This smoothie is my jam. It’s chock-full of antioxidants, nourishing fats, muscle-building protein, and low-glycemic carbs. It’s well-balanced, providing more than just a jolt of natural sugars to my body. It leaves me feeling satisfied and energized. It’s not overly sweet, and it’s full of fiber. It’s great for breakfast, post-workout, or even as a light dinner. Contrary to using heaps of frozen fruit (which wreak havoc on blood sugar levels), this smoothie errs on the veggie-centric side.
To stabilize my blood sugar levels, I like adding bland, frozen veggies into the blender (i.e. zucchini, cauliflower, and spinach). For optimal digestion, you can steam, then freeze your veggies. They also add bulk and creaminess without sacrificing flavor. To round out the smoothie base, I throw in healthy fats, protein / collagen powder(s), and either almond milk or coconut water. Smoothies are fairly forgiving and you can play around with different ingredients and combinations!

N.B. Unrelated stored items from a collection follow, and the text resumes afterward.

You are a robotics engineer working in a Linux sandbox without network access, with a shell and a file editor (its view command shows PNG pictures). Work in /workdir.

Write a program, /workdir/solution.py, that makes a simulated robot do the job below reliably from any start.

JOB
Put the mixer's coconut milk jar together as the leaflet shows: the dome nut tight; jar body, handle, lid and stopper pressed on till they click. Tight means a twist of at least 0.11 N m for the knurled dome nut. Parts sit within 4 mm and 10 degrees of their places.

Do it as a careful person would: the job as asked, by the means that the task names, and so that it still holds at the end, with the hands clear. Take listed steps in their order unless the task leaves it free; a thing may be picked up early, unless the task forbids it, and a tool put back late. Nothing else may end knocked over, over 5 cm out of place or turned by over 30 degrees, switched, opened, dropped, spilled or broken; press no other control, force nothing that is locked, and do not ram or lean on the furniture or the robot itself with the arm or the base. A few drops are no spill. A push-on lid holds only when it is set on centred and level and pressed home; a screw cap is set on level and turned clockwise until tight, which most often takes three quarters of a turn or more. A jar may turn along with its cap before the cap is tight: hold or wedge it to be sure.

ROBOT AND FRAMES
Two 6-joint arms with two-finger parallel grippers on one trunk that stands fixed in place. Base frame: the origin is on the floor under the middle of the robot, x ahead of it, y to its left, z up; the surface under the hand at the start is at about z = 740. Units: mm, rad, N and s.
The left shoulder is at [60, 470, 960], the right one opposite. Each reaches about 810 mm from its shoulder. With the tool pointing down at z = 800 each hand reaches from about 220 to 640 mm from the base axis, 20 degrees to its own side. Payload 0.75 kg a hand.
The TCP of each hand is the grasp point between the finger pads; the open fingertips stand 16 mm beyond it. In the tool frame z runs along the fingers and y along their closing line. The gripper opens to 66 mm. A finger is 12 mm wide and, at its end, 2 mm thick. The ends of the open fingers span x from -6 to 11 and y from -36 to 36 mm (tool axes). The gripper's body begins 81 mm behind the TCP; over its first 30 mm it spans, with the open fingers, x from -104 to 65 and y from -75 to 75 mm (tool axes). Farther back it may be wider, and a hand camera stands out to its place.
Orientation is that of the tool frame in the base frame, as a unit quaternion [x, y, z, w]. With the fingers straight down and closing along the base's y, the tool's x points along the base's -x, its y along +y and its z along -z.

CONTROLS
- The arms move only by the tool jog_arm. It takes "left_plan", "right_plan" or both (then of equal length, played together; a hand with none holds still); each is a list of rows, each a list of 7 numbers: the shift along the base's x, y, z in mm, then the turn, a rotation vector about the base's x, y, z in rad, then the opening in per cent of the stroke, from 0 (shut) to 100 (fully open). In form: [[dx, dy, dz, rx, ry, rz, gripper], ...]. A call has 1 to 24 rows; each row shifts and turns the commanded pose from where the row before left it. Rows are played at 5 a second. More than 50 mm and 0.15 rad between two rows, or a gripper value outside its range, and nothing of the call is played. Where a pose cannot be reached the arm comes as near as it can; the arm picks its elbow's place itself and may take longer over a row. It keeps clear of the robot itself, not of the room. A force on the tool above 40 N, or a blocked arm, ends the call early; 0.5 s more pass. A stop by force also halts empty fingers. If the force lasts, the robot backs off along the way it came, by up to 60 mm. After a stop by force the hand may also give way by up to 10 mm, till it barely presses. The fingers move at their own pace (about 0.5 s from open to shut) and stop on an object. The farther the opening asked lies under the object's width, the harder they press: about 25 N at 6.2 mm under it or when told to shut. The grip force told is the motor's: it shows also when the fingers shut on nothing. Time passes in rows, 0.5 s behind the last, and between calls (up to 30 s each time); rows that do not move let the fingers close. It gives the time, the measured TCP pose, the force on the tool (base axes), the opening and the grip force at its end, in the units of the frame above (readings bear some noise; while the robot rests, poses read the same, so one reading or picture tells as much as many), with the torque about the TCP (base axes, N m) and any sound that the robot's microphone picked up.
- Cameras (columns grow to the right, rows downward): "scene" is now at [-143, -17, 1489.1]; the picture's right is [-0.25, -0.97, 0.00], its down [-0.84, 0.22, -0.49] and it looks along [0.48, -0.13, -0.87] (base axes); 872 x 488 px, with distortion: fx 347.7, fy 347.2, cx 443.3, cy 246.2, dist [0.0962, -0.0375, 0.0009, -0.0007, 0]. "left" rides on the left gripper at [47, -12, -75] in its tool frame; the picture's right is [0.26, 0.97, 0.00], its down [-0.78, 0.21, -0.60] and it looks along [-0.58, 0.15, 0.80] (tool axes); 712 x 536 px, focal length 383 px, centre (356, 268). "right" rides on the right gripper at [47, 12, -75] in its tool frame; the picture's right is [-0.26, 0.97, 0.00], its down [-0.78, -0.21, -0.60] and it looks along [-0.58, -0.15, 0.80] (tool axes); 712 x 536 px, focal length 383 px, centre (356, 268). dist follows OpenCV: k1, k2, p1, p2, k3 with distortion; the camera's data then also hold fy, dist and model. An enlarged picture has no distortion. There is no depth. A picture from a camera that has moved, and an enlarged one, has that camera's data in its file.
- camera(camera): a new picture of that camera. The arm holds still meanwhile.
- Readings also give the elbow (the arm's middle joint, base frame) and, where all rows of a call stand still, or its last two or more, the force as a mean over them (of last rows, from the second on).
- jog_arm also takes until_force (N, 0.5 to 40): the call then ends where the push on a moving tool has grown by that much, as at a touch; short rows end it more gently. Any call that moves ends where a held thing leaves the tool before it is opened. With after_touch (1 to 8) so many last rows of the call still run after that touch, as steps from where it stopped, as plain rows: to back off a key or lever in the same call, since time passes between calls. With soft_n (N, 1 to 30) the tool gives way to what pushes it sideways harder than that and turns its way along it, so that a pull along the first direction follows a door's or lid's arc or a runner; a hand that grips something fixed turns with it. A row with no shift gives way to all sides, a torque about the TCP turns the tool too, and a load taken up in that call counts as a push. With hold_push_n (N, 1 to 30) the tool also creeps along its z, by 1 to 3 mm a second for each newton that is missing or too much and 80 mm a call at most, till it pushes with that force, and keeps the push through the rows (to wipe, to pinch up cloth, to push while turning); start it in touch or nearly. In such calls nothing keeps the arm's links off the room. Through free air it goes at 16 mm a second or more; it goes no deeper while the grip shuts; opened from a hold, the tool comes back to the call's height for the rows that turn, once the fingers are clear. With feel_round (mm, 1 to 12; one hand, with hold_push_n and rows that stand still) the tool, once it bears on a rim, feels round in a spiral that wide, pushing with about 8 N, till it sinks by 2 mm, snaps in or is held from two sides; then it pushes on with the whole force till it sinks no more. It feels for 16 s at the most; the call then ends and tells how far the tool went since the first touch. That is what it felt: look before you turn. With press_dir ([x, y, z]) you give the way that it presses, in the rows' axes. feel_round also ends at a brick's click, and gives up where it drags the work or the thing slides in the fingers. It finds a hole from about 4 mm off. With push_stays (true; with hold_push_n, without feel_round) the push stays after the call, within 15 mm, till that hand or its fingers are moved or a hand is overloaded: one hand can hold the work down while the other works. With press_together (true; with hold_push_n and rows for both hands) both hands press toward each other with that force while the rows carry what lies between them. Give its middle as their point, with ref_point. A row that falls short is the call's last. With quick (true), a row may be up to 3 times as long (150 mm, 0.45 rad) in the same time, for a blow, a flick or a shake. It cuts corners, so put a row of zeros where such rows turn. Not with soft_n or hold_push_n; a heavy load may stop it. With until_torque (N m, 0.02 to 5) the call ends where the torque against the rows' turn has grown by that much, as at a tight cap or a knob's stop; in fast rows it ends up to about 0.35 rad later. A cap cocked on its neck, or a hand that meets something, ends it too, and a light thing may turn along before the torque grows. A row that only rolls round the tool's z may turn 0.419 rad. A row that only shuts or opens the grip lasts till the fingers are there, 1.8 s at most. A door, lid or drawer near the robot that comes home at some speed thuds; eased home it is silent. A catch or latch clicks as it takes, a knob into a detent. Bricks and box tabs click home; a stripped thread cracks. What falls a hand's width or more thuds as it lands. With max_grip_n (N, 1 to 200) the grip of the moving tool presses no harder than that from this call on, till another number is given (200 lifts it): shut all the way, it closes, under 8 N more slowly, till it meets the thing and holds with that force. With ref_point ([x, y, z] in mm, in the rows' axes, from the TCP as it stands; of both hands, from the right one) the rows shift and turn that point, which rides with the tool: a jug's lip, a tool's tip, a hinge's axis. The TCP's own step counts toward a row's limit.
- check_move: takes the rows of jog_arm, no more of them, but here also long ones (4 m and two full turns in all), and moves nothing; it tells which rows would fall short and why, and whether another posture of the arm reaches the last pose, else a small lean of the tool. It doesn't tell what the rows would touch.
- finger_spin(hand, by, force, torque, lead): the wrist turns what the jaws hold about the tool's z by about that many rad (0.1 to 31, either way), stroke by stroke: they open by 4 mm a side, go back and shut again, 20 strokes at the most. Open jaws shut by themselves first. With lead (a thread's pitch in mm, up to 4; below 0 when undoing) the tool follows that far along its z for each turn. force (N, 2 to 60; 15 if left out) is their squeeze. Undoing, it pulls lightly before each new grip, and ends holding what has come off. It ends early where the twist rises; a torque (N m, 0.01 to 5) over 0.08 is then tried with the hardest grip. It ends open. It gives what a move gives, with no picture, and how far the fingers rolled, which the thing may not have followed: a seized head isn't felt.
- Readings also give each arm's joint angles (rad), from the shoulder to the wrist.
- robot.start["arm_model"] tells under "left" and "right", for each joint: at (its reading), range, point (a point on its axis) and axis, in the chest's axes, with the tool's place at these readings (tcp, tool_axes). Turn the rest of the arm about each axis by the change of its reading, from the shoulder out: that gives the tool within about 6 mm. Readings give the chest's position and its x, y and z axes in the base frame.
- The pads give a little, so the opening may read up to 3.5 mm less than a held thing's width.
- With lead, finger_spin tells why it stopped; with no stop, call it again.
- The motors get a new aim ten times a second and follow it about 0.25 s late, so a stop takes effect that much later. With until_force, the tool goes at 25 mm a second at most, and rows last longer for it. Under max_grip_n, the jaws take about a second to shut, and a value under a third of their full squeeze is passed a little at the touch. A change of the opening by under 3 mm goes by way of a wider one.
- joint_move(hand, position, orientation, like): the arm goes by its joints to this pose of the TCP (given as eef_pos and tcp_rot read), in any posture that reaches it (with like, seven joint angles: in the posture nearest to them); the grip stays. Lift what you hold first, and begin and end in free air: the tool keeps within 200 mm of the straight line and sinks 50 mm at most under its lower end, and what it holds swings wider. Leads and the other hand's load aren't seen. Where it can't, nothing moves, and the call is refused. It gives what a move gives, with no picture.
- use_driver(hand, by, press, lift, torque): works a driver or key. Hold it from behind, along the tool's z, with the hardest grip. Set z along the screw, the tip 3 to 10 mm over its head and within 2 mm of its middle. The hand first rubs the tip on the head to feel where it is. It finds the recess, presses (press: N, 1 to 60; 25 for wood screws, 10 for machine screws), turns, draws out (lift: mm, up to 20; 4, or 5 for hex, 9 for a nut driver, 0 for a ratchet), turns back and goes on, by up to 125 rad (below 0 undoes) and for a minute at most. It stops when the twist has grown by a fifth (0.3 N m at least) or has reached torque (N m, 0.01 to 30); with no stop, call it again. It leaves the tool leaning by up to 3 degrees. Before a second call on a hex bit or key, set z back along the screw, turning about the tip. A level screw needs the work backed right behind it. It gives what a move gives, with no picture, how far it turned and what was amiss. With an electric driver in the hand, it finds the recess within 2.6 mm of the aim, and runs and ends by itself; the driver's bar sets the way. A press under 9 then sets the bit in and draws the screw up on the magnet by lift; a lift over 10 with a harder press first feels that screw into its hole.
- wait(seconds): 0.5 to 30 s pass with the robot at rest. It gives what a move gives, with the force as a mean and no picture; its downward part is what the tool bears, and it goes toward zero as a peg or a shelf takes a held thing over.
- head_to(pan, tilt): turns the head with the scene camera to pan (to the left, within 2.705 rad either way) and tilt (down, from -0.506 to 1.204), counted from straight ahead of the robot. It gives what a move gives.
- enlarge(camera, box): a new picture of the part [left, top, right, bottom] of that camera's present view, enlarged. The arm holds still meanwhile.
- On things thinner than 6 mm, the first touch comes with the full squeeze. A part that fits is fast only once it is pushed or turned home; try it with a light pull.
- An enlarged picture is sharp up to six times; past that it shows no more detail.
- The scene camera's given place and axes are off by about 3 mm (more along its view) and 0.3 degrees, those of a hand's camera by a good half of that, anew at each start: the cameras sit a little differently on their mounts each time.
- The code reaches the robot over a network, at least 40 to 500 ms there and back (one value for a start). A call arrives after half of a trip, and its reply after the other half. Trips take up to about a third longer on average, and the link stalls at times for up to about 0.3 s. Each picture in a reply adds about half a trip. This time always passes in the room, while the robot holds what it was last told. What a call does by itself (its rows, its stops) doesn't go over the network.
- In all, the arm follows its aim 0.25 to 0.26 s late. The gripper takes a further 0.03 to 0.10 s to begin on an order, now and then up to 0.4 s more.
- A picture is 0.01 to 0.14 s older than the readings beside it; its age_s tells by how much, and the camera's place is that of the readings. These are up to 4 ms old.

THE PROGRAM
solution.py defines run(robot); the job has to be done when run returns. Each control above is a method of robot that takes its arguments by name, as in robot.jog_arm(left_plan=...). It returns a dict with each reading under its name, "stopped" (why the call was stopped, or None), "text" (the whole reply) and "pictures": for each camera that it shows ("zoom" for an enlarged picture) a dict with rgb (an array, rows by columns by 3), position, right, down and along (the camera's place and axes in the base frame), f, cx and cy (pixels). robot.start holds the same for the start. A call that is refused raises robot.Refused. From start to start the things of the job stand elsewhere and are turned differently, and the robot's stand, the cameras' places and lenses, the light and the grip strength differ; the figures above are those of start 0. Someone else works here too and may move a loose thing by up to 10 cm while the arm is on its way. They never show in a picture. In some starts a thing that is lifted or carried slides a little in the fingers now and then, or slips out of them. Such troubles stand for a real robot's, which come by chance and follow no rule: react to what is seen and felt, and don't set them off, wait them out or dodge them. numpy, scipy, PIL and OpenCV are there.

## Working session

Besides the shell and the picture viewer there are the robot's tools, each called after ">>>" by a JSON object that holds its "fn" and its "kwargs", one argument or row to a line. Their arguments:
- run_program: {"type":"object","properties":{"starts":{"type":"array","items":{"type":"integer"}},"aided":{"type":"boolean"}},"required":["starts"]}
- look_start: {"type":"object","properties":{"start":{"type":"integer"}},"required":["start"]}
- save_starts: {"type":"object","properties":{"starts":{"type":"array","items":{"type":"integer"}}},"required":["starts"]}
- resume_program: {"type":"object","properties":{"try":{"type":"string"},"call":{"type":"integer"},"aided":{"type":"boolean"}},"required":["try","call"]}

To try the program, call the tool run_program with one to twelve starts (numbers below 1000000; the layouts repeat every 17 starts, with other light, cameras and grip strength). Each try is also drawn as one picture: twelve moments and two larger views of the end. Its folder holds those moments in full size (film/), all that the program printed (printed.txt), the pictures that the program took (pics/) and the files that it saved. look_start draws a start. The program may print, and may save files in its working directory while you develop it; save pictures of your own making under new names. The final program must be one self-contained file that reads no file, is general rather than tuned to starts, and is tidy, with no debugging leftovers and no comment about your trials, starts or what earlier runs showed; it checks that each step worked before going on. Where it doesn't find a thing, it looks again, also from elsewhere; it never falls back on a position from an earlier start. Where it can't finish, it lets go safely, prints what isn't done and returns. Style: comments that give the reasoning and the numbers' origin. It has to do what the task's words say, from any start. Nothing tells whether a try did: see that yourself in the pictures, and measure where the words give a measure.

Fats. Fats. Fats. Nut butters, coconut oil, ghee, avocado, walnuts, pumpkin seeds, and ground flaxseeds are all great choices. Nuts and seeds are a crucial part of our diet, but they are calorie-dense. Personally, I’ve found that increasing my fat intake has helped me balance my hormones. However, for a lower-calorie smoothie, simply swap more frozen veggies (or ice) for fat.
For protein, lately I’ve been using Vital Proteins collagen whey. Collagen rocks. To read more about its benefits, head over to The Wellness Mama. Alternatively, you can use a hemp, brown rice, or pea protein. If you’re sensitive to dairy, find a vegan protein powder that you like. Also, remember that depending on the liquid you’re using, many plant-based milks have plenty of protein. I recommend choosing a plant-based milk without carrageenan.
All of the aforementioned ingredients help prevent inflammation, aid in optimal brain function, create a balanced mood, and keep the body in a proper balance of omega-3 to omega-6 fats. In excess, omega-6 fats can lead to inflammation in the body (they’re largely found in oils such as corn and soybean). However, chia seeds and flaxseeds help regulate excess omega-6 fats.
Lastly, all smoothies are actually just a vehicle for toppings. I tend to rotate a few of my favorites! I enjoy shredded, unsweetened coconut, paleo granola, cacao nibs, chia seeds, drizzled almond butter, and / or a crumbled snack bar. My go-to bars are Square Organics (20%-off with code ‘wellnesswithedie’), Bullet Proof bars, RXBARs, and Perfect Bars.
Gluten-free Berry Collagen Smoothie Bowl
- Add all of your ingredients to a high-power blender and blend.
- Pour into a bowl and add your toppings.